Selina, une mère de 42 ans de Perth, se retrouve coincée dans un cycle d'accumulation et d'évitement quand il s'agit de désencombrer. Son garage détient un monocycle qu'elle n'a jamais monté, un symbole des liens émotionnels que les gens forment souvent avec leurs possessions. Malgré ses aspirations vers le minimalisme, Selina admet qu'elle se penche davantage vers le maximalisme dans la pratique. En tant que personne atteinte de TDAH, elle décrit comment l'encombrement visuel déclenche des sentiments de stress. Pourtant, le défi va au-delà de la simple esthétique, sa tendance à éviter les tâches rend difficile le début du processus de désencombrement, conduisant à un sentiment d'épuisement et de honte.
Plus tôt cette année, le poids de l'encombrement accumulé a atteint un point de rupture, motivé par l'évolution des priorités de la vie et les exigences de la parentalité. Ce moment a suscité une réflexion plus profonde sur sa relation avec les biens matériels et les obstacles qui l'empêchent de lâcher prise.
Vous parcourez vos affaires, et vous vous dites: Oh, je me souviens quand j'ai acheté ceci, ou je me souviens quand je portais ceci, ou cela me rappelle cette mémoire que j'ai, Nor explique Norberg. Ces connexions rendent l'éloignement des biens émotionnellement complexe. De plus, l'acte de désencombrement peut facilement devenir une distraction. On peut se perdre dans le souvenir plutôt que dans l'action, ou faire face à l'énorme quantité d'articles et perdre de vue l'objectif. Pour Selina, la lutte est aggravée à la fois par la résistance interne et les attentes externes.
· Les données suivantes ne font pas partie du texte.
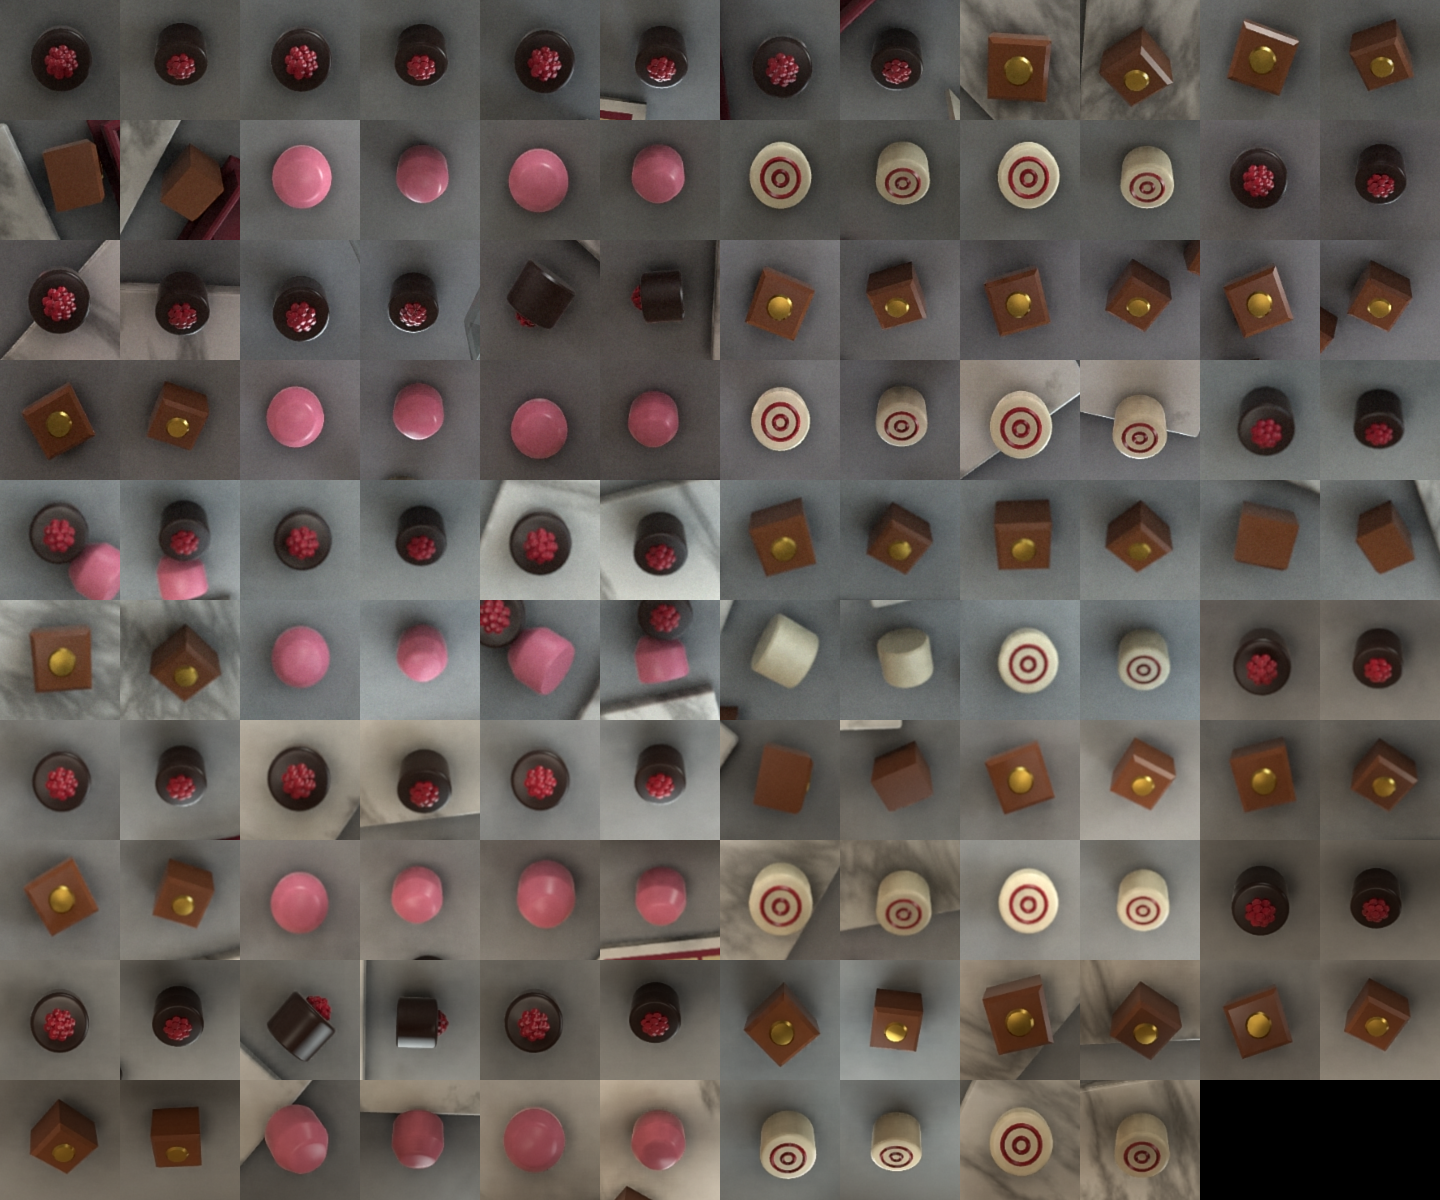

Alors qu'elle cherche l'ordre pour des raisons personnelles, les pressions sociétales pour maintenir une maison bien rangée ajoutent une autre couche de complexité.
Le phénomène culturel connu sous le nom de "nettoyage de printemps" a évolué au-delà de ses racines traditionnelles dans les observances religieuses. Aujourd'hui, il est de plus en plus lié au mouvement plus large d'organisation et de simplification de son espace à mesure que le temps s'améliore. " Pour certaines personnes, le désordre conduit à un sentiment de soulagement et de clarté.
Grisham prévient que l'image idéalisée d'une maison parfaitement rangée sur les médias sociaux peut créer un stress supplémentaire. Lorsque les gens ne parviennent pas à répondre à ces normes irréalistes, ils peuvent éprouver de la culpabilité ou de l'autocritique, renforçant les émotions négatives au lieu de favoriser le bien-être. L'association entre la propreté et la moralité est un autre facteur influençant les perceptions du désordre.
Il peut exercer une pression excessive sur les individus pour qu'ils se conforment à certains idéaux, ce qui peut exacerber l'anxiété ou l'insatisfaction. Plutôt que de considérer le désencombrement comme un impératif moral, Grisham préconise une approche plus flexible, qui reconnaît la complexité du comportement humain et la diversité des préférences personnelles.
Dans de tels cas, il est essentiel de s'attaquer aux causes profondes, et pas seulement à l'environnement physique. Comprendre les dimensions psychologiques de l'encombrement aide à faire la différence entre les efforts d'organisation de routine et les situations nécessitant un soutien professionnel. Pour Selina, la voie à suivre implique de concilier son désir de simplicité avec la réalité de ses habitudes et de ses attachements émotionnels. Elle reconnaît la nécessité de faire face à ses tendances d'évitement et d'explorer des stratégies qui s'alignent sur ses circonstances uniques. Que ce soit par des étapes progressives, des pratiques de pleine conscience ou la recherche de conseils, le voyage vers une relation plus équilibrée avec les possessions reste en cours.
En fin de compte, la clé réside dans la reconnaissance que le désencombrement ne consiste pas à atteindre un état idéal, mais à cultiver un lien durable et significatif avec son environnement.